The Long Way to One Silent Goodbye
Unsent letters
The wake can’t drive the boat. It’s just the trail left behind. It can’t make the boat go forward, any more than the trail you’ve left behind in your life is responsible for where you’re going now. The belief that whatever you’ve been is what you have to be is a meme — a mind virus.
Dr Wayne W. Dyer
I know I have to stop thinking of you. I lost you. All remained in the past. All between us had run away.
I remember Heraclitus’s metaphor of a flowing river, which we cannot step into twice.
This way, we cannot turn back something that has gone, no matter how we think of it, no matter the memories. The memories. I do not want to erase them, although they grow in my soul with severe sadness.
I must accept the reality. I have to understand the magic has gone and look my way ahead. But I cannot forget you because I meet you almost every day, and all starts again with a new beginning. We see each other and talk about ordinary things. I look at your smile and your eyes, I hear your voice, and all my feelings turn back, intense and overwhelming.
We had given no promises. The only thing I want is to clear our relationship. I have so many words to tell you. But the right time never comes. And the correct words, too. I order them in my head. I meet you, and I do not dare to tell them. The right words stay stuck in my mind and do not want to be said.
We were so close to each other. Our hearts and souls were close. But something happened, and this life snatched us up, and all between us disappeared as if it had never happened. We never said goodbye. Our relationship had been frozen in the past, and after that followed… darkness. Yes, we talked sometimes—little ordinary words with no meaning inside. The only thing they did was to make the silence between us more bearable. Was it? Hardly. Sometimes I thought silence was a better choice. Better than those blank words.
It was time I could tell you everything. You said it was the same with you. And now?
I don’t imagine what is going on.
I look at my smartphone because I used to do it for so long — waiting for your messages and calls, but you call me rarely. Now the calls are so short that we say a few words about our everyday lives and, after that — finish.
We simply fill the silence with these meaningless phrases.
Where has gone the man I trusted?
I guess. Reality leads. You chose your path, and I am not on it. I don’t have any place in it. I was like a ghost existing somewhere in the dusk between reality and dreams, between desire and imagination. I was coming true if you wanted me. If you were in need. If you looked for me. If I was not necessary, I just disappeared. I was a ghost fed with your imagination and your frustration.
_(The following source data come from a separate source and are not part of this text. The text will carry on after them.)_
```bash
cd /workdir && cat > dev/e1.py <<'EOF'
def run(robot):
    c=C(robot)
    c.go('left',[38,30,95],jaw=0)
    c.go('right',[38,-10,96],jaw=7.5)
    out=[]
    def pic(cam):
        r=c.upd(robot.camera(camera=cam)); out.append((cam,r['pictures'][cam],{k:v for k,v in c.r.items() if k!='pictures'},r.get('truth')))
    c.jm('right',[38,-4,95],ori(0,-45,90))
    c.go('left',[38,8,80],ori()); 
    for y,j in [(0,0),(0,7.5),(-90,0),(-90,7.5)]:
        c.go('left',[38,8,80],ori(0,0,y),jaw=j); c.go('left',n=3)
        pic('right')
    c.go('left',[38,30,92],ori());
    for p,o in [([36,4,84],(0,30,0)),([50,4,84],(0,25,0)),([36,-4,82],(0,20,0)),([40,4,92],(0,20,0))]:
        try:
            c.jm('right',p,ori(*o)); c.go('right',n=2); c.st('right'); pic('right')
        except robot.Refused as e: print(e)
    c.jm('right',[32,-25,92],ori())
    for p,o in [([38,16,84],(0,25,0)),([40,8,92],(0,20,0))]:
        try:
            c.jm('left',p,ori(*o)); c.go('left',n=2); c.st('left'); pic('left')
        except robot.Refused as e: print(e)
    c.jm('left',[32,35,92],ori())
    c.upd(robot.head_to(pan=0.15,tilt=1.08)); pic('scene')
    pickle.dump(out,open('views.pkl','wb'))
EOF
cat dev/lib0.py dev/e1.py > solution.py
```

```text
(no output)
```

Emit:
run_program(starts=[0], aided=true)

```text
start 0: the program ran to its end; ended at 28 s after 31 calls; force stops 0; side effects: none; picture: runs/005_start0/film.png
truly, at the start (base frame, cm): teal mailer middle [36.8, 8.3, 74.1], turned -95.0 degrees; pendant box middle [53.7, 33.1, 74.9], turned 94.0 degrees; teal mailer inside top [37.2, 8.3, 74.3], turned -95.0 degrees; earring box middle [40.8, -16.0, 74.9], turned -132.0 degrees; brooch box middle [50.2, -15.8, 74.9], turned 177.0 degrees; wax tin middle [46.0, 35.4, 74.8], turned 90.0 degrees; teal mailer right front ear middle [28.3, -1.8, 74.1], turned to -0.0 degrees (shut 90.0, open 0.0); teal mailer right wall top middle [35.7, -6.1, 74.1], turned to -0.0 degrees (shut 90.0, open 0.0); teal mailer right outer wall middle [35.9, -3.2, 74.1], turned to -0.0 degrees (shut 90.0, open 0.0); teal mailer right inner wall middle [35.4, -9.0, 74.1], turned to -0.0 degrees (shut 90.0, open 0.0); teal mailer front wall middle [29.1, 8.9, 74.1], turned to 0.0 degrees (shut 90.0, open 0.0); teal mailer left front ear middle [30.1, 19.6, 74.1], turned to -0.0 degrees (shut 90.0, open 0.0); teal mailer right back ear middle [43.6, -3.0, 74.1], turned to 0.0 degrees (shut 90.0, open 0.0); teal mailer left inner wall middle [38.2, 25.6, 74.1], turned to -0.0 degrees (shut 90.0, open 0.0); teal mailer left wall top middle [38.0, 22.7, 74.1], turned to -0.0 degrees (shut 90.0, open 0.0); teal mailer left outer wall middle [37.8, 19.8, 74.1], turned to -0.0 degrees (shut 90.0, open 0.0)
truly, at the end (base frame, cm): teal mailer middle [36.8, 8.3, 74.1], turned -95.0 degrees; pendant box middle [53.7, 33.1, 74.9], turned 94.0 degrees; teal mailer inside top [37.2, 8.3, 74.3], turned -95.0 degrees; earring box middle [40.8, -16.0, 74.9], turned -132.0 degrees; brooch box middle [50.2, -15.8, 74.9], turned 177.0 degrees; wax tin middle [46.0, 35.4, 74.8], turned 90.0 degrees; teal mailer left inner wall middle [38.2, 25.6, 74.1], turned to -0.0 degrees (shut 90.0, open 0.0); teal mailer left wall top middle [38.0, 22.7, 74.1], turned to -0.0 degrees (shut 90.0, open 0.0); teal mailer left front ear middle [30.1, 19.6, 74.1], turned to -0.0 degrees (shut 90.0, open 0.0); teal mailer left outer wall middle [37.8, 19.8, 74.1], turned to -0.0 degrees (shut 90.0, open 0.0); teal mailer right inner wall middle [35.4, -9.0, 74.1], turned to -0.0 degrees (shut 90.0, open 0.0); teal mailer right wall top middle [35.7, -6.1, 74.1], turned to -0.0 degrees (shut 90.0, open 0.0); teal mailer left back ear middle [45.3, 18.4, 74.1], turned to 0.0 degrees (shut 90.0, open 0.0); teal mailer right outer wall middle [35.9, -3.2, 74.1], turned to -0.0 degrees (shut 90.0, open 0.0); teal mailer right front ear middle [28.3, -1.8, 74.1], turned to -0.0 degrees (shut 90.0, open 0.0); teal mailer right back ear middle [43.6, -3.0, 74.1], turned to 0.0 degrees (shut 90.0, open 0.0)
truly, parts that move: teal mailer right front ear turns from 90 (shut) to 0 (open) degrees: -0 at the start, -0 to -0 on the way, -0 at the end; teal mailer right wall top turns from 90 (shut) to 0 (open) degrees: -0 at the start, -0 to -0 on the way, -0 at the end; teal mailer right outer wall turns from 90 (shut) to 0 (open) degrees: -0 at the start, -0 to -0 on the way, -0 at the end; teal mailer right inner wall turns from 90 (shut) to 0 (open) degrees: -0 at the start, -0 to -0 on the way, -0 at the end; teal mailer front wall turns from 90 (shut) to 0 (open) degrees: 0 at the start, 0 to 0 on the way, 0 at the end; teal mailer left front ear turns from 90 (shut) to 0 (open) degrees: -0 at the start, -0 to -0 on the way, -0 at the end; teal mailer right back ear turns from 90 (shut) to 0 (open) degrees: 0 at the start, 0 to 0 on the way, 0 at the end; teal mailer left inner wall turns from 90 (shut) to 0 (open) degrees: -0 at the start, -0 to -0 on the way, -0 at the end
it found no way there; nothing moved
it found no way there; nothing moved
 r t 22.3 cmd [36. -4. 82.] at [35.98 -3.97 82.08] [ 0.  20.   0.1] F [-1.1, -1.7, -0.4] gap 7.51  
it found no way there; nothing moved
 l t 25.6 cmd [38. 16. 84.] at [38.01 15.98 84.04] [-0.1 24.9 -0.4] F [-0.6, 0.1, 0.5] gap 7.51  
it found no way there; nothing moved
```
Now I am again in the shades.
Sometimes you pull me out of them because of strange scruples or even stranger courtesy. Maybe you feel sorry, or you have doubts. I suppose, your memories come to your mind, too. You also feel guilty. But I do not need your mercy. It is humiliating to wait for somebody to remember that you exist. I need to rescue. To save myself from you. I don’t want to stay in the shades. I don’t want to dream with open eyes. It kills me. I am like an addicted person to abstinence. You keep me dependent on your presence, giving me little doses of it, and I cannot overcome you!
How it all started?
It was so strange. You were in a deep cave of solitude and did not know how to exit. I chanced to be there and to be like a guiding light for you. We shared thoughts and helped you to keep the fire of life in your eyes because the cave of your solitude was like a spindle. If you let yourself go down, you cannot come back up. Reaching the Hell you would have the chance to talk to the Devil. But he does not give free interviews! How to pay? With your soul.
So I did help you! Why did I mess with this? Maybe because there is darkness in everyone. So we travelled along the long way up. It was tough. It was a thorny path. But it was a bit easier because we were together. And we chose the right direction.
The spindle of the darkness came to its end. We saw the daylight.
We ran, holding our hands. I felt your strength, your sweet breath, and I was sure it was the most beautiful running in my life. I knew you were next to me. I trusted you. I was sure you wouldn’t hurt me.
We promised nothing. We just had escaped the darkness of the abyss.
But after that…
We all know nothing is forever. Everything has its end.
You just disappeared. I had memories of our long journey. How long had it been? Who knows? Journeys of the mind and heart have no simple measure. We cannot count the minutes of love.
I stayed there over a lonely cliff and let my tears go… Like Orpheus cried for Eurydice. He hadn’t chanced to free her from Hades. She stood forever in the Underworld.
Do you know the myth of Orpheus and Eurydice?
Orpheus joined the expedition of the Argonauts, saving them from the music of the Sirens by playing his own, more powerful music. On his return, he married Eurydice, who was soon killed by a snakebite. Overcome with grief, Orpheus ventured himself to the land of the dead to attempt to bring Eurydice back to life.
I hope you were safe. You were out in the daylight.
I should stop thinking of you. Silence would cure me. It was the best medicine for my soul.
It was time to say goodbye.
Thank you for reading my story. I hope you like it.